Scicli, 28 gennaio 2015 – Un luogo della memoria, il salone Falcone e Borsellino di palazzo Spadaro, per la Giornata della Memoria. 

Un corridoio di filo spinato, una composizione di candele a forma di stella giudaica, a segnare il percorso dei pannelli, con testi, disegni e segni della Shoah. 

Un pubblico numeroso e commosso ha assistito ieri sera a Scicli alla commemorazione della Giornata della Memoria, organizzato dal Comune, in collaborazione con le scuole di ogni ordine e grado della città. 

Ha introdotto i lavori la professoressa Giusy Carnemolla, docente di lettere dell’istituto Quintino Cataudella, che ha ceduto la parola, per il saluto istituzionale, al commissario straordinario del Comune, Ferdinando Trombadore. 

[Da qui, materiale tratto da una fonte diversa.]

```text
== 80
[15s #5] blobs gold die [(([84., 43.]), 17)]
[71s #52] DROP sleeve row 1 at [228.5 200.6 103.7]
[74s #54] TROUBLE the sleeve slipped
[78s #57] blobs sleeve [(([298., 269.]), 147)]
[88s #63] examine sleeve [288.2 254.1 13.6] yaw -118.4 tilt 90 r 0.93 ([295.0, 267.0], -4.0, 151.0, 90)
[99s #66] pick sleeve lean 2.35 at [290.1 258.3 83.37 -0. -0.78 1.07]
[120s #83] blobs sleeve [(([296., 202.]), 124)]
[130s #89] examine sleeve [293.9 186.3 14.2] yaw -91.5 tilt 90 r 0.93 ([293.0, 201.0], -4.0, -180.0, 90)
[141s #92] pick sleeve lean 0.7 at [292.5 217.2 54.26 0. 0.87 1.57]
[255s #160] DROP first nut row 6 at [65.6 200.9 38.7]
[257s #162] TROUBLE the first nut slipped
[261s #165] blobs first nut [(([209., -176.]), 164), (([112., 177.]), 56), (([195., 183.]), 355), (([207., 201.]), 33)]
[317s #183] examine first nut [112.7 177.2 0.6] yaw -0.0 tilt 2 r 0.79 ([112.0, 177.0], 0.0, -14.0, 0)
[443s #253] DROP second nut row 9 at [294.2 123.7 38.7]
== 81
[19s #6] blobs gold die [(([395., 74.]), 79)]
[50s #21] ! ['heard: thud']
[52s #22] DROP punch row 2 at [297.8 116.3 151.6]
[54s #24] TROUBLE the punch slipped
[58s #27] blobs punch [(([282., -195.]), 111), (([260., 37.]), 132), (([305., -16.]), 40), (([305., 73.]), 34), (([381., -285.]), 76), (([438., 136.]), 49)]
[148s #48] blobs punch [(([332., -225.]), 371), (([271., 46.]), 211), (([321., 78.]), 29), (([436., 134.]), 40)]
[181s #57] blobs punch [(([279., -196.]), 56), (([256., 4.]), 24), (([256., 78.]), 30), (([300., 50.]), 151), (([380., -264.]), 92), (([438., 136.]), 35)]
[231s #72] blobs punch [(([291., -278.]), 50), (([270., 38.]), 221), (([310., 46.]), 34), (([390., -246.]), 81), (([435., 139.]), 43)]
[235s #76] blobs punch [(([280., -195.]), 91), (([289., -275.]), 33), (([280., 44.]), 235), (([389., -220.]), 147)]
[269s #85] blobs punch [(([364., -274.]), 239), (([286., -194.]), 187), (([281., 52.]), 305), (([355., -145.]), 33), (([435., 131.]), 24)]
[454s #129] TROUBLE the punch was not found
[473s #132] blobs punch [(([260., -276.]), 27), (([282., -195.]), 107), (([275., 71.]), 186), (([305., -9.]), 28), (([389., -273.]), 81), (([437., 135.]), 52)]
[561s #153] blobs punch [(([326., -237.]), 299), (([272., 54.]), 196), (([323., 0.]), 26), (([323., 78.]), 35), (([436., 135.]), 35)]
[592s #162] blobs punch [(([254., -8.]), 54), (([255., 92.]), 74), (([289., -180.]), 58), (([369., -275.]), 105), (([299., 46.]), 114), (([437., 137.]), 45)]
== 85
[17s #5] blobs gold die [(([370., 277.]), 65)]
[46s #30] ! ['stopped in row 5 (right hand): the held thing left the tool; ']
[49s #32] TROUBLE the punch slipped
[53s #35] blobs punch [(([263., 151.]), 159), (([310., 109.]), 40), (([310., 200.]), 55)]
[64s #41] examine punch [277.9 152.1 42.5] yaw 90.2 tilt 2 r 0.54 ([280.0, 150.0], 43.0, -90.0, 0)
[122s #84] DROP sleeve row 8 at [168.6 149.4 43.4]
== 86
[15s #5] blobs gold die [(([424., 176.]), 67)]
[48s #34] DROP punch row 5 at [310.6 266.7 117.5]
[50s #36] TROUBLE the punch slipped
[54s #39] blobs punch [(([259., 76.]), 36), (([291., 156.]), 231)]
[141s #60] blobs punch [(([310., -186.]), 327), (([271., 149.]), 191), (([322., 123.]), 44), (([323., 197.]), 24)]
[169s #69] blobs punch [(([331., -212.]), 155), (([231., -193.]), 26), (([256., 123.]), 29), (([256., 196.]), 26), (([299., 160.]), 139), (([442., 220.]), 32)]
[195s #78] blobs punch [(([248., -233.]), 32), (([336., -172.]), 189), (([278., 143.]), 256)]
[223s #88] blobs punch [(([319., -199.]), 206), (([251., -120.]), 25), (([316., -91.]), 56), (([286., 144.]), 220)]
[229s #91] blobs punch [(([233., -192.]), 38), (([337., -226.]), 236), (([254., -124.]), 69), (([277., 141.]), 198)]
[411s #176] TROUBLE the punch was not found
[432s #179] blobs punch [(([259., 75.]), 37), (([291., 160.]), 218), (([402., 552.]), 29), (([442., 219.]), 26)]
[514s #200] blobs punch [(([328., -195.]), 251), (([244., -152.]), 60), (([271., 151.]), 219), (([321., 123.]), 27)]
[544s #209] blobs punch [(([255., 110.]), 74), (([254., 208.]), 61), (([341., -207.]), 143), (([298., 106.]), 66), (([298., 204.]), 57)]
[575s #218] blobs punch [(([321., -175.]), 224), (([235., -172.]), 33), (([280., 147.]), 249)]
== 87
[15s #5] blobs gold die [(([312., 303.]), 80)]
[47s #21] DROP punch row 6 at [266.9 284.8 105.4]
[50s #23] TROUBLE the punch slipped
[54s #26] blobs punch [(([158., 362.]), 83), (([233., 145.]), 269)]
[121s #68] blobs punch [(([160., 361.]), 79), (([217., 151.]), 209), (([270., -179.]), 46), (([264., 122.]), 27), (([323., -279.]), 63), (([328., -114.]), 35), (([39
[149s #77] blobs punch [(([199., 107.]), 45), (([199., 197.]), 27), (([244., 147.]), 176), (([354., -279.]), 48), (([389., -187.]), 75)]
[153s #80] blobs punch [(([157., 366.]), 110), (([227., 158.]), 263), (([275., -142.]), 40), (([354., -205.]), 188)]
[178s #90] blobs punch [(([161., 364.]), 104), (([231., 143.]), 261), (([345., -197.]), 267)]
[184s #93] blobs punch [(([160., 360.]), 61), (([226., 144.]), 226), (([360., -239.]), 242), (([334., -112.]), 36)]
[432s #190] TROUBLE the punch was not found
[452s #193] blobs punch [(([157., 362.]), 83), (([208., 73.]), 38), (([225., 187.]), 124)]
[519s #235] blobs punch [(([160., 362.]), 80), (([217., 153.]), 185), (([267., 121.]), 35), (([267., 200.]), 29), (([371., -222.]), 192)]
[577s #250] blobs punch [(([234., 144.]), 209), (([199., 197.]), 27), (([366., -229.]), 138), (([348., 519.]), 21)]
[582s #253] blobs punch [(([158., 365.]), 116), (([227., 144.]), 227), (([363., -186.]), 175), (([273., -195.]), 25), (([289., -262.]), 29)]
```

Prima di formare medici, ingegneri, professionisti, la scuola si occupi di formare uomini, ha detto il commissario Trombadore, citando l’editoriale di Le Monde del 22 gennaio. Scrive il quotidiano francese: “Occorre un percorso educativo, dalla scuola primaria al liceo, il cui asse centrale sia il futuro insegnamento morale e civico”.  

Quindi si è passati all’esecuzione di brani musicali e reading di letture e poesie a cura degli alunni delle scuole primarie, secondarie di primo e secondo grado di Scicli. Da  “La Vita è  Bella” a “Non possono togliermi il cielo”, passando per “Nessuna mano pulirà il fucile” e “Buongiorno principessa”.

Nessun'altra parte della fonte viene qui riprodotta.